It’s not “going to be fine” – you fool


When the bell sounds, you better know for sure whether you’re inside the ring or outside of it for the fight of the century – a grudge match of monumental proportions that will first be staged in the UK.

If you’re inside the ring, it’s time to dust off your finest Whistle & Flute and dry clean the tie you bought in 2019 – get ready for your day in court.

If you’re ringside, wear something that wipes clean because blood will fly and there’s a good chance we’ll witness another disaster of Carillion proportions.

As one infra fund manager with a hearty (not healthy) exposure to UK PPP assets puts it: “This is a 2008 moment for PFI.”

Another estimates the risk to PPP-focused infra funds at a cool £5-10 billion as the government limbers up for a cash-grab that could bring the whole stack of cards tumbling down.

Now that I have your attention, please disregard the UK focus… what stands true for the UK today (and the uncomfortably near future), stands true (to differing degrees) for other markets that have adopted the PPP procurement model.

Let’s take this down the data line – coz you’re all suckers for a bit of data.

This chart (pictured right) comes to you direct from the UK Government. For of those of you watching in black in white – this HM Treasury chart shows that for 2023 alone 5 PPP projects in the UK will reach the end of their concessions. In 2024, that maturity rate rises to 7 projects; growing to 10 in 2025; 14 in 2026… you get the picture.

It rises steadily – with a couple of dips due to deal cycle – to a high of 80 PPP deals being handed back to the public sector in 2037, dropping to 59 the next year; 47 in 2039; 35 in 2040; tailing off from there to 2 in 2045 with 1 outlier in 2051.

For those wondering which PFI deal runs to mid-century, that’s the hospital procured by Oxleas NHS Foundation Trust (London) that reached financial close at the end of 1998 with a staggeringly-long concession of 50 years.

Relying on government data – not what we like to do, but a lot of the early data pre-dates the IJGlobal database – the UK has 717 closed PPP transactions (I thought there were more) and in the next 5 years (2023-28 inclusive) that amounts to 84 transactions to be handed back.

Vickerstaff’s Vanguard

OK – so there’s been a bunch of wibbling by the infra press about handback (intoned à la Lady Bracknell)… but this one doesn’t wail about the challenges of digitising video cassette recordings and bemoan dust allergies from retrieving tattered documents from rat-infested cellars.
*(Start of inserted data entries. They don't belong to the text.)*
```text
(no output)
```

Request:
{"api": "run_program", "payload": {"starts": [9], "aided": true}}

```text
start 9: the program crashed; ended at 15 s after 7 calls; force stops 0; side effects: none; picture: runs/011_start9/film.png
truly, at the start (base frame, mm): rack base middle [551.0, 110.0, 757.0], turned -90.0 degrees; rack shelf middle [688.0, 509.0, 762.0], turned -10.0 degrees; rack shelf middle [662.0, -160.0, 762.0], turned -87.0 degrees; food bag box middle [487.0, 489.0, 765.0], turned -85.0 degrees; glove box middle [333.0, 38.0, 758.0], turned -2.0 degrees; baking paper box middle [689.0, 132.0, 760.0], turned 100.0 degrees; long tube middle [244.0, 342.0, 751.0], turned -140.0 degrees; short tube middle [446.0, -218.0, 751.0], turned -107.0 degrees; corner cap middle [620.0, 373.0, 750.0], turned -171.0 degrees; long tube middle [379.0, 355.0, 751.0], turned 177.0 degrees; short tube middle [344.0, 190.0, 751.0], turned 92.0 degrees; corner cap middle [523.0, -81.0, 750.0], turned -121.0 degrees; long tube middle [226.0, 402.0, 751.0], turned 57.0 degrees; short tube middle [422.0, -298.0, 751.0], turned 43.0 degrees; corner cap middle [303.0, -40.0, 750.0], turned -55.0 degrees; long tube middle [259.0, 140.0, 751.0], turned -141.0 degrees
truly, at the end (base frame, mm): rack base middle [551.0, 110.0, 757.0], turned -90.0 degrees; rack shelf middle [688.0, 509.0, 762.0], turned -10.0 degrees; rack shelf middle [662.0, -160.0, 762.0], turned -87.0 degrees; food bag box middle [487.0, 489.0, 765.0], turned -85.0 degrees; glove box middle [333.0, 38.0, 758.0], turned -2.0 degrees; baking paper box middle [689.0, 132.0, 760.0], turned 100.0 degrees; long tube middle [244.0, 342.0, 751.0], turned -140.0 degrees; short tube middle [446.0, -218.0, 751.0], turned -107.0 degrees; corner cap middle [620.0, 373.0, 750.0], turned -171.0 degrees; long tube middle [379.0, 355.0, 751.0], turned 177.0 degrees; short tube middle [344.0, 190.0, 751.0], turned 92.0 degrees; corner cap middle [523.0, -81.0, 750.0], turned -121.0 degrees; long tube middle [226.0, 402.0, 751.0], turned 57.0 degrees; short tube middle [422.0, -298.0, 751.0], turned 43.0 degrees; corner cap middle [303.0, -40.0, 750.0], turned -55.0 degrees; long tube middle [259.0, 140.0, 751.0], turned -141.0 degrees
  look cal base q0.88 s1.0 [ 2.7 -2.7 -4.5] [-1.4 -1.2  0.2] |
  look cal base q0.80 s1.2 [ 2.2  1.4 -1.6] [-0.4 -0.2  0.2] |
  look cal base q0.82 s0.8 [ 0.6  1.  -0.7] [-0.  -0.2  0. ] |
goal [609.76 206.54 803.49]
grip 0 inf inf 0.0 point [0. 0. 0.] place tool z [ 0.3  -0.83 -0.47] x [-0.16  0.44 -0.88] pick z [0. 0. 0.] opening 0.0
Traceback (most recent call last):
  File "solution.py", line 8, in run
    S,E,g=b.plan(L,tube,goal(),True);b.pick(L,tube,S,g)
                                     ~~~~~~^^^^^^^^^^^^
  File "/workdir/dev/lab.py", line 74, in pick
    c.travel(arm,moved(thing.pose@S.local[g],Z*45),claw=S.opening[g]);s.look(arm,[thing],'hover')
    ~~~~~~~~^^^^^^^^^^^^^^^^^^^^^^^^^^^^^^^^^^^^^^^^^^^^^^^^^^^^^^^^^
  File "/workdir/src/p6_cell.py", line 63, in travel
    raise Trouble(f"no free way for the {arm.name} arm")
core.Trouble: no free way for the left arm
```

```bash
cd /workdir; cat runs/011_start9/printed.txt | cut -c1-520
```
This is a focus on the impact of debt tails, the risk to infra funds (many of them funded by our pensions) and the SPVs that run them.

In the early days of PFI in the UK, it was common practice to have a decent tail on the debt which, at the turn of the century weighted in at 3 years (sensible lending). As the market matured and competition ramped up, this scaled back to 2 years (still adequate).

However – as the sector matured and people started to do increasingly foolish things – this was slashed back to 6 months… and, while not everyone agrees, I’m sure I remember some at just 3 months.

Now here’s the rub… it’s during the tail – when you are not paying off the debt – that the investor gets much of its return.

Let’s put that simply. At the get go, the investor ponies up, say, £200 million for a PPP transaction and in year 30 it has received a total of £600 million back… having built and operated the asset (better VFM than the public sector could achieve) and been paid a meagre unitary charge for some 25 years post construction. It is then handed back in pristine condition to a smiling (fat chance) public sector.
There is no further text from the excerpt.